Background information
- Also known as: "The Original" Bessie Brown; Sadie Green, Caroline Lee, and possibly Helen Richards
- Born: March 2, 1890 Marysville, Ohio, U.S.
- Died: November 12, 1955 (aged 65) Cleveland, Ohio, United States
- Genres: Jazz, classic female blues
- Occupation: Singer
- Instrument: Vocals
- Years active: 1920s and 1930s
- Labels: Pathé (1920s) Document (1990s compilation)

= Bessie Brown =

American singer

Bessie Brown (March 2, 1890 – November 12, 1955) also known as "The Original" Bessie Brown, was an American classic female blues, jazz, and cabaret singer. She sometimes recorded under the pseudonyms Sadie Green, Caroline Lee, and possibly Helen Richards. Brown was active as a recording artist from 1925 to 1929.

She should not be confused (although often is in biographies and discographies) with the Bessie Brown who recorded vaudeville and blues-styled duets with George W. Williams, over a similar timespan.

==Life and career==
Brown was born in Marysville, Ohio. She recorded between November 10, 1925, and April 1, 1929. In her concurrent vaudeville career, she sometimes performed as a male impersonator. She also appeared in revues, including Moonshine Revue, The Whirl of Joy and Dark-Town Frolics, and on the stage as a cabaret performer, primarily on the East Coast. On her recordings she sang in a deepened tone, without any notable African-American dialect.

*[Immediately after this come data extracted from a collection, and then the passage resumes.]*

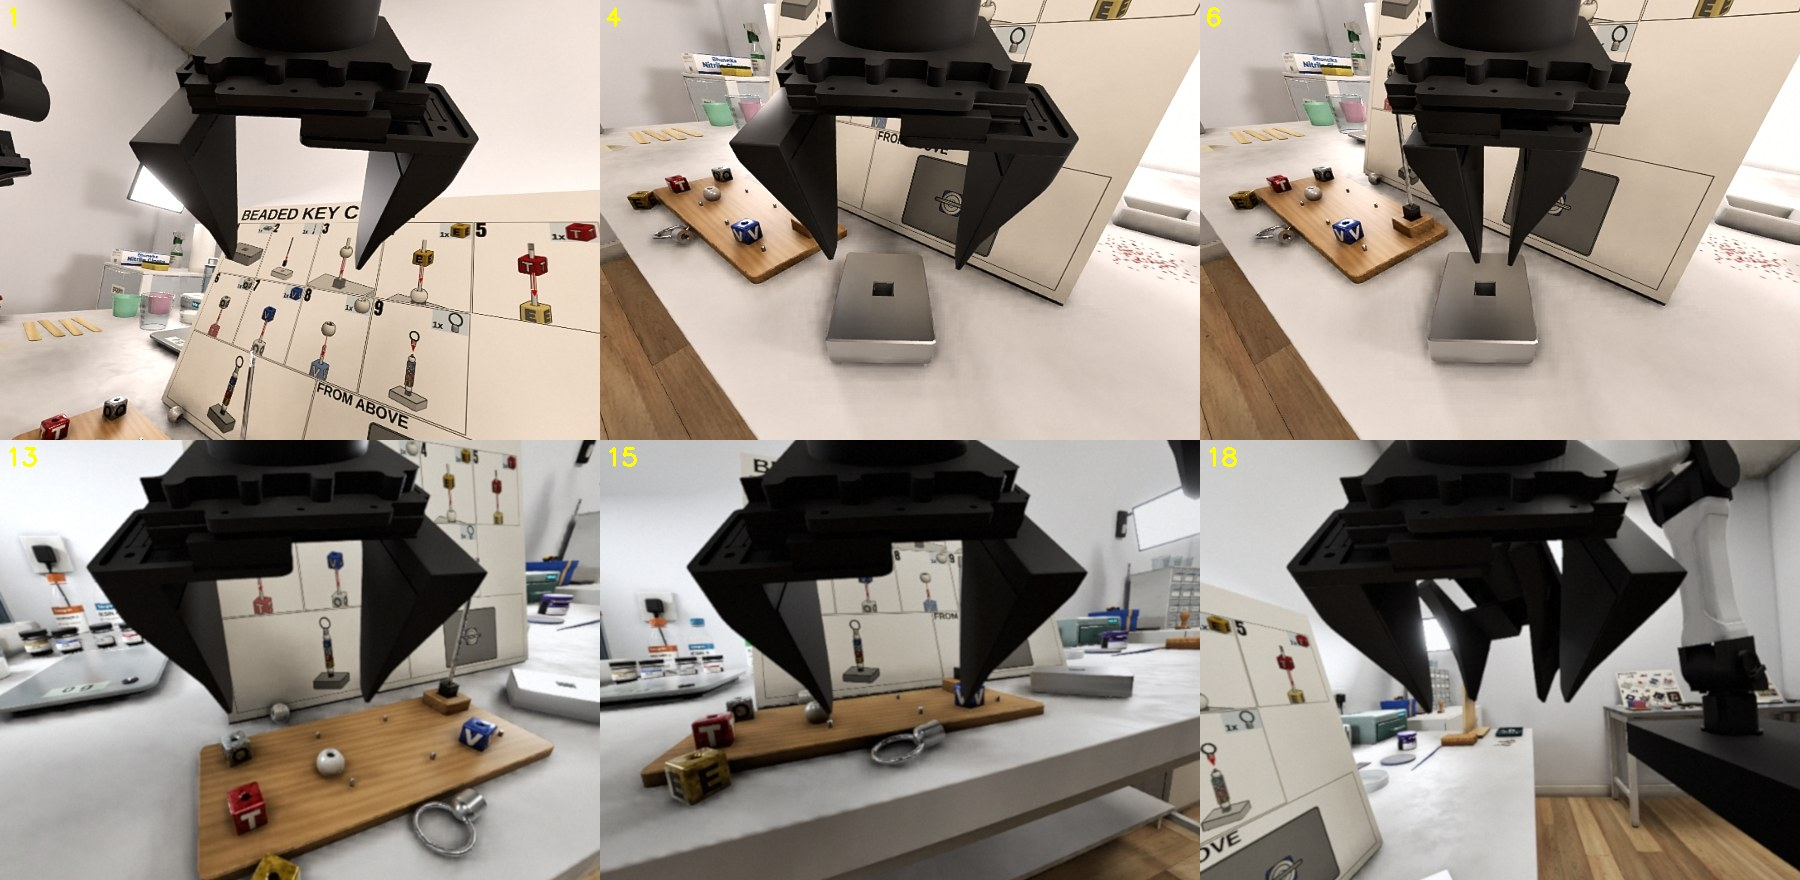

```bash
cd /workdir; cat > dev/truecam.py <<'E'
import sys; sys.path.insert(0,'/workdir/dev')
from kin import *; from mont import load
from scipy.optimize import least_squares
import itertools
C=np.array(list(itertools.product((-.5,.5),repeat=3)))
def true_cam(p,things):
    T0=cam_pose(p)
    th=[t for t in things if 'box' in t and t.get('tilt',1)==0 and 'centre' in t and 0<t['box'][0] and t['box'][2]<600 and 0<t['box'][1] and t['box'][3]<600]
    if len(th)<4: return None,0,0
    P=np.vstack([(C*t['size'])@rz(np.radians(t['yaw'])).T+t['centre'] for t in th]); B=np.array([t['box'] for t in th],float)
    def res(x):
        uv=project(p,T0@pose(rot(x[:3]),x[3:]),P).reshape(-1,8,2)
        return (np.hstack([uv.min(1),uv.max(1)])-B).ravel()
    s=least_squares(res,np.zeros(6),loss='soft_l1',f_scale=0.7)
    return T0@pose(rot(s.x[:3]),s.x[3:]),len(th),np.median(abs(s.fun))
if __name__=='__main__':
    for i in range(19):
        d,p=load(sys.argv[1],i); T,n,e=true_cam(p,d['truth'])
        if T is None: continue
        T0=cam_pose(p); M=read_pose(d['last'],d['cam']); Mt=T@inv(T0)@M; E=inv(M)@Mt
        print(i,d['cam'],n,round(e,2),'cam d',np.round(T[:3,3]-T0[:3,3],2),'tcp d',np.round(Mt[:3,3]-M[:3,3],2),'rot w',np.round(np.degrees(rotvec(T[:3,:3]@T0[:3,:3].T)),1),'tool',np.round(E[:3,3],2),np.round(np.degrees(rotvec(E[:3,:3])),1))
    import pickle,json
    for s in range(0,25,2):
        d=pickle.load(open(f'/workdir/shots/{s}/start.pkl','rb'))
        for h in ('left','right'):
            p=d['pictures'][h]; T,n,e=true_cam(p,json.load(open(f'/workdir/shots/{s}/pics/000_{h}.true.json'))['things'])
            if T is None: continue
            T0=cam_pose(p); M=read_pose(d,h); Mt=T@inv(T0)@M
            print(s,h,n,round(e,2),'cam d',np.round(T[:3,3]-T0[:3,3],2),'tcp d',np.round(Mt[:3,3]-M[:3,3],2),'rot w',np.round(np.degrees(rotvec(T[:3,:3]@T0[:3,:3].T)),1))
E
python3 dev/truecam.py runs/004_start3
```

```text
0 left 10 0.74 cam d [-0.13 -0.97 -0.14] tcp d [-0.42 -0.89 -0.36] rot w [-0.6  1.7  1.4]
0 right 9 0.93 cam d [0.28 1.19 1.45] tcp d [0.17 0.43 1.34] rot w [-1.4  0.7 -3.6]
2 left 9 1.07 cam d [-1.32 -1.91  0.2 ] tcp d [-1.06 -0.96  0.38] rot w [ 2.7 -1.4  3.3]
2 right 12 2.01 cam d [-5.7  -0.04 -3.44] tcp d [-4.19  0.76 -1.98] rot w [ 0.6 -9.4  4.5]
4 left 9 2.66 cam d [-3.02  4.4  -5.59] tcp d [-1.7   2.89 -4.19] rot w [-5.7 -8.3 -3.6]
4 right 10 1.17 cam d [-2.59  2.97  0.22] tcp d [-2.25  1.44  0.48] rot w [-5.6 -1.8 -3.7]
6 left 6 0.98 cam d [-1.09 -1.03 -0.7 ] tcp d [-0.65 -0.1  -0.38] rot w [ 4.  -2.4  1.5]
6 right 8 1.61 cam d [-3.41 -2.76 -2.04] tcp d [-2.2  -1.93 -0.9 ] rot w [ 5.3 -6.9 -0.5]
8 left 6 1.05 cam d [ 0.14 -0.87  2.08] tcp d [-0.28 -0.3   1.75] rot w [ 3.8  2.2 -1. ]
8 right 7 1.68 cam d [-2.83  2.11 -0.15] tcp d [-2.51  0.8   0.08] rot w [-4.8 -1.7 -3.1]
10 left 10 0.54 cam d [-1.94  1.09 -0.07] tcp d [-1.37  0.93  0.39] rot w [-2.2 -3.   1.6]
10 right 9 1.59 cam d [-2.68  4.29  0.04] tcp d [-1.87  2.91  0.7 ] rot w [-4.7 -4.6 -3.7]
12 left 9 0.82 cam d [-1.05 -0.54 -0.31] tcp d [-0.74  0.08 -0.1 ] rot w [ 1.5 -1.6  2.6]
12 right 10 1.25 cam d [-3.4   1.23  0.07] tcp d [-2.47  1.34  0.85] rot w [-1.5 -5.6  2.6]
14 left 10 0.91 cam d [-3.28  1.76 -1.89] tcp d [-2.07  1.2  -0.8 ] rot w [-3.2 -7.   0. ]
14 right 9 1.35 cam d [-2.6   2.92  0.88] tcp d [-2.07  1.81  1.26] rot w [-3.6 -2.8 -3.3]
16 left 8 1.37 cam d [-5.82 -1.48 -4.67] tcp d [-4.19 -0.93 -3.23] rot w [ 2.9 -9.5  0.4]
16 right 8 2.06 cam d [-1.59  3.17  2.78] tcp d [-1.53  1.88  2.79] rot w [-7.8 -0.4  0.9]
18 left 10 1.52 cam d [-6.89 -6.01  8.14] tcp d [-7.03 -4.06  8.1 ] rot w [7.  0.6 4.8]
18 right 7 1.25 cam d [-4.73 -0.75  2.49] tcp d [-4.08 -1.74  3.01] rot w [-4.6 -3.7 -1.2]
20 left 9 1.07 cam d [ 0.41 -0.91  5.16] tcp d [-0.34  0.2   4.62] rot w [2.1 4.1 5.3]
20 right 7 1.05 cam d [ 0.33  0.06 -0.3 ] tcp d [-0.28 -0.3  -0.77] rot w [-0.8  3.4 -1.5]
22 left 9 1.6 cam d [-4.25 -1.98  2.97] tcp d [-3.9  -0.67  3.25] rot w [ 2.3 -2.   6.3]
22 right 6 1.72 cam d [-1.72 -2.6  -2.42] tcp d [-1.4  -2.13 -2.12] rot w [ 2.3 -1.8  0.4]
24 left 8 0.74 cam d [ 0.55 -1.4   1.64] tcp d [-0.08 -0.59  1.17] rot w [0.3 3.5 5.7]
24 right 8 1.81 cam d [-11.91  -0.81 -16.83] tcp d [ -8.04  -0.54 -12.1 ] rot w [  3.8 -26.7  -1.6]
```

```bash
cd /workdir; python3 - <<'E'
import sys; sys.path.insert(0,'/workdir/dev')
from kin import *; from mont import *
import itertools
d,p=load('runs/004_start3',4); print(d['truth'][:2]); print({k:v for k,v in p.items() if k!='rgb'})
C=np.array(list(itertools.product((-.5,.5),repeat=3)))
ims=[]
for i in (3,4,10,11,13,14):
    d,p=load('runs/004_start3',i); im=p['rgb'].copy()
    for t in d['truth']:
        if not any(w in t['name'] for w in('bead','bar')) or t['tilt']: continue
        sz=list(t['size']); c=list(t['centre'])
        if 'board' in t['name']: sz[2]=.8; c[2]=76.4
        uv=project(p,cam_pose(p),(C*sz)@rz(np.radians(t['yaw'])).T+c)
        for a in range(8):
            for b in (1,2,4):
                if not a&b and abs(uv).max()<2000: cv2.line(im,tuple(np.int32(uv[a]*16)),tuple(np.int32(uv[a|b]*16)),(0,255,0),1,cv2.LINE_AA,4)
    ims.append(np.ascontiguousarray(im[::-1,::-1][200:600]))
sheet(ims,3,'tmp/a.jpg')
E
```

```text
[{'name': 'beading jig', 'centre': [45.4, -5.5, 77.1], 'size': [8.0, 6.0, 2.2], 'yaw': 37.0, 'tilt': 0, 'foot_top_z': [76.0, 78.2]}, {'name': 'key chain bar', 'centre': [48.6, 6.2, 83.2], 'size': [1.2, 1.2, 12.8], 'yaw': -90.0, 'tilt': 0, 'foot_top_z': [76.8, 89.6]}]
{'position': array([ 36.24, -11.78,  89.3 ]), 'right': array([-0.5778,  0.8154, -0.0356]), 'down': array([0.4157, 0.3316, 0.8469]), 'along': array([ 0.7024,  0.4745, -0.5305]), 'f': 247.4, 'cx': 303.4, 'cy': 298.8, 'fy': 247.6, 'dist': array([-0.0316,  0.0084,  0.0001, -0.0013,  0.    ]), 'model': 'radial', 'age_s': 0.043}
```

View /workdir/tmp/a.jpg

Thus, to more than one commentator, her style was similar to that of Sophie Tucker.

On her recordings Brown was backed by some of the best Harlem-based musicians of the time, including Thomas Morris and Rex Stewart (cornet); Charlie Irvis and Charlie Green (trombone); Coleman Hawkins and Buster Bailey (saxophone); Buddy Christian and Clarence Holiday (banjo); and Porter Grainger, Clarence Williams and Fletcher Henderson (piano).

She left the music industry in 1932 and married Clarence Shaw in the early 1930s. She had one child, Helen Smith Mcreynolds, from her first marriage. Brown died of a heart attack, aged 65, in 1955.

The bulk of her known recorded work was issued as a compilation album, Complete Recorded Works (1925–29), by Document Records in 1996. The album also includes four October 1929 recordings by the unrelated comedian Eliza "Liza" Brown.